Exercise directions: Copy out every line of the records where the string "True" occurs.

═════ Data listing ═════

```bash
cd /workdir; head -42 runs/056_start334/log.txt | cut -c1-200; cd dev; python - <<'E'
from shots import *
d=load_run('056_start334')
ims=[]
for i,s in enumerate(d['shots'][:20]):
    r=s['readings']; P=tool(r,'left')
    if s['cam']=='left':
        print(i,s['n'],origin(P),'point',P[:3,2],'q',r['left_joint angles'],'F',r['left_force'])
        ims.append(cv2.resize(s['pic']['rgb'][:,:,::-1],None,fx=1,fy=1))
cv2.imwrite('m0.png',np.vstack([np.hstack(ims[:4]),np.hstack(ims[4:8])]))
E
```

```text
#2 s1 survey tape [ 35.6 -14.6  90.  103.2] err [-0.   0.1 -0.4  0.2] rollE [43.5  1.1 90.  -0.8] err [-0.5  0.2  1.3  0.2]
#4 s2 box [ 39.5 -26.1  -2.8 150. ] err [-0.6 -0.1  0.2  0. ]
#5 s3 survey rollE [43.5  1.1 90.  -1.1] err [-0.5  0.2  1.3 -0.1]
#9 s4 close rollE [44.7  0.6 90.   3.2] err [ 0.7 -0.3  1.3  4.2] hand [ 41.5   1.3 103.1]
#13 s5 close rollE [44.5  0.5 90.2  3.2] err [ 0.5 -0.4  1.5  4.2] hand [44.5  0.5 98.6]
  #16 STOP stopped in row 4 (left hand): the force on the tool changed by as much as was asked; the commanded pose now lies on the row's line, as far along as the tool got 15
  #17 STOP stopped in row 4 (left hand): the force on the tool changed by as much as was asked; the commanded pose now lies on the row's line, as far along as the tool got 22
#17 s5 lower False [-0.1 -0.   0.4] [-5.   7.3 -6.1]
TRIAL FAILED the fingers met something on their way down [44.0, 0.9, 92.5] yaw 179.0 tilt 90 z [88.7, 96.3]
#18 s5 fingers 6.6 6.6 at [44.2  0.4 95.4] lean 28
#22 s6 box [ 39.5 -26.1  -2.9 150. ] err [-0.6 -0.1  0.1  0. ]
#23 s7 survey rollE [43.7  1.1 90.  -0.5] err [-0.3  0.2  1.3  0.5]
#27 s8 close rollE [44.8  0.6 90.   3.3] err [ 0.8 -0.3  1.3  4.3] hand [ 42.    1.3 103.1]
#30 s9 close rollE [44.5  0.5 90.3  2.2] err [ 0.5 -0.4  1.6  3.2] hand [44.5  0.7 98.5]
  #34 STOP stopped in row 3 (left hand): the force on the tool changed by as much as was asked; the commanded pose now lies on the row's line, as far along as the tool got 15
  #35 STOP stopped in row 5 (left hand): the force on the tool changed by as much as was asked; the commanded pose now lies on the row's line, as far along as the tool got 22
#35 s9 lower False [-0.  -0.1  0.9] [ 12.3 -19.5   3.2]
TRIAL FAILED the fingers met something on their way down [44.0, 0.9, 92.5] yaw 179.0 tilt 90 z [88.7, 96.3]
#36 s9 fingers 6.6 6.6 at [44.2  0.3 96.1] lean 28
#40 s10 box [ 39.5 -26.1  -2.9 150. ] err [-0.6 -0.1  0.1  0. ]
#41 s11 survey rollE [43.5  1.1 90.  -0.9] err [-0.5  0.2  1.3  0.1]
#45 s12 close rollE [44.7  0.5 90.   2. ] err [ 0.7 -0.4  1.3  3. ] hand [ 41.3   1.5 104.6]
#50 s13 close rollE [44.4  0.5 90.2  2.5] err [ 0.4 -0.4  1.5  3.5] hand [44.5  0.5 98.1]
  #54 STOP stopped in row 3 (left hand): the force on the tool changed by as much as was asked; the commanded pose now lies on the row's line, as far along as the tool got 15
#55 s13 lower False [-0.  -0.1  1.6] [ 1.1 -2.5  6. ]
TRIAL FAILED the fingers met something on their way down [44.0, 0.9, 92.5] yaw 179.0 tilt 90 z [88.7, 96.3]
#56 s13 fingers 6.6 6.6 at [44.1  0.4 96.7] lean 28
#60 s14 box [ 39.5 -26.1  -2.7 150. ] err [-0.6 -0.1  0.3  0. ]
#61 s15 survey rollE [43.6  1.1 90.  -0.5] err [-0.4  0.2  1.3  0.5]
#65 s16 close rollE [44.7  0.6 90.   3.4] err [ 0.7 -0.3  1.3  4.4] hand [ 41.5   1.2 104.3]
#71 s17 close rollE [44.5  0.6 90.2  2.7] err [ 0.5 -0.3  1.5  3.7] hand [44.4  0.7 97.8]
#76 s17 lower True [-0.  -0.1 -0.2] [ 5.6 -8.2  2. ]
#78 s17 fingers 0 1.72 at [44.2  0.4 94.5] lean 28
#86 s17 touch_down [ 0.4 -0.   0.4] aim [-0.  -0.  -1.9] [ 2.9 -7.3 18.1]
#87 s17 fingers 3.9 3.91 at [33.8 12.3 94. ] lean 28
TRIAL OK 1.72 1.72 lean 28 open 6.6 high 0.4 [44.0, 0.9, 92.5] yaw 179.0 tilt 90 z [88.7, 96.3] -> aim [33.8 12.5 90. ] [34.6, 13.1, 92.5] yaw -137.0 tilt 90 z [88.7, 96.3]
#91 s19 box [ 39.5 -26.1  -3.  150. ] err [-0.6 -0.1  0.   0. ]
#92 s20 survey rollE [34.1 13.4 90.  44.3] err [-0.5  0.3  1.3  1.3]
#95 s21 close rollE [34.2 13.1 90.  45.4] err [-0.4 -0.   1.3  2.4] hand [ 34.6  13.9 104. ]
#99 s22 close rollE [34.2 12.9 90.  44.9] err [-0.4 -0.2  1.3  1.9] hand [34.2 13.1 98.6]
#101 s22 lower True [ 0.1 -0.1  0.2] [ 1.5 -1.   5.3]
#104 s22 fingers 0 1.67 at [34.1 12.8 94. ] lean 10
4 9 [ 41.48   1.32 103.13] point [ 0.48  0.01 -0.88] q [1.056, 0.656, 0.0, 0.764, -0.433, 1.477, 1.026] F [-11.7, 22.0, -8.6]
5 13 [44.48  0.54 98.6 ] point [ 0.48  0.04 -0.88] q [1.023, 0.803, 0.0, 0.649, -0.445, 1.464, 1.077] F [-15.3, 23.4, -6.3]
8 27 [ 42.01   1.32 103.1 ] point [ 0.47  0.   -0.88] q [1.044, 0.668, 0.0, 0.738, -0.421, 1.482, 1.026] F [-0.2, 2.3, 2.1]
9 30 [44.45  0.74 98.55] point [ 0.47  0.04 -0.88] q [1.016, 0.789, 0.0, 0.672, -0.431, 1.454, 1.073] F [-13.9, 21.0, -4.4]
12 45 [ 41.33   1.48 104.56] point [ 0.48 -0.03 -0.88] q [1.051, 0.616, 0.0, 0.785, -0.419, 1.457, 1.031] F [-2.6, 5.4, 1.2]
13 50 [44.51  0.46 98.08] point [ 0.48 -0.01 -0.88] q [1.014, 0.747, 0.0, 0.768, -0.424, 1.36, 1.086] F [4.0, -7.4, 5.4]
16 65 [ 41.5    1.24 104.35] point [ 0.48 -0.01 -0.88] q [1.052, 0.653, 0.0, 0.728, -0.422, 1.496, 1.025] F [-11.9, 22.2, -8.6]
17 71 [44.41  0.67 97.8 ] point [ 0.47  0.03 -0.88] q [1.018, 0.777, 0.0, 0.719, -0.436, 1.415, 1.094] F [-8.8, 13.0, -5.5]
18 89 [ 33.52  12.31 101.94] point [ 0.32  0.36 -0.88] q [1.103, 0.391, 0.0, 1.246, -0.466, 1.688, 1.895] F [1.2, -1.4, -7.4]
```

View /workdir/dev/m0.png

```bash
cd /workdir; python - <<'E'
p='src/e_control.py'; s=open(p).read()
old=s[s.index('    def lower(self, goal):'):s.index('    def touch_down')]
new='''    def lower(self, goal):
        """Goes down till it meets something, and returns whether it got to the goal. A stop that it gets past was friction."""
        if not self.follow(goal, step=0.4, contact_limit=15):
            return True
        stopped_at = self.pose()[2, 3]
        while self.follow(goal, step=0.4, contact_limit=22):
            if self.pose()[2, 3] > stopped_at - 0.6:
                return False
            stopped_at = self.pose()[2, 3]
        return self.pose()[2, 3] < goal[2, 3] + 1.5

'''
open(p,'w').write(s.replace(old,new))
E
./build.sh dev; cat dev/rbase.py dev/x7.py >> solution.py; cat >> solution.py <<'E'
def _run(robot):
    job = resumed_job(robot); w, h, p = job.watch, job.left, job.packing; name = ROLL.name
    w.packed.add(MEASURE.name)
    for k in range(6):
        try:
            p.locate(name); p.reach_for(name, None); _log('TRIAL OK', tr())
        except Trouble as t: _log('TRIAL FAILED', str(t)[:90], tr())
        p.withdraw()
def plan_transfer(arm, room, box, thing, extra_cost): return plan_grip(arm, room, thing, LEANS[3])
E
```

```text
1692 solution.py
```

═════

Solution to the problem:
#76 s17 lower True [-0.  -0.1 -0.2] [ 5.6 -8.2  2. ]
#101 s22 lower True [ 0.1 -0.1  0.2] [ 1.5 -1.   5.3]
            return True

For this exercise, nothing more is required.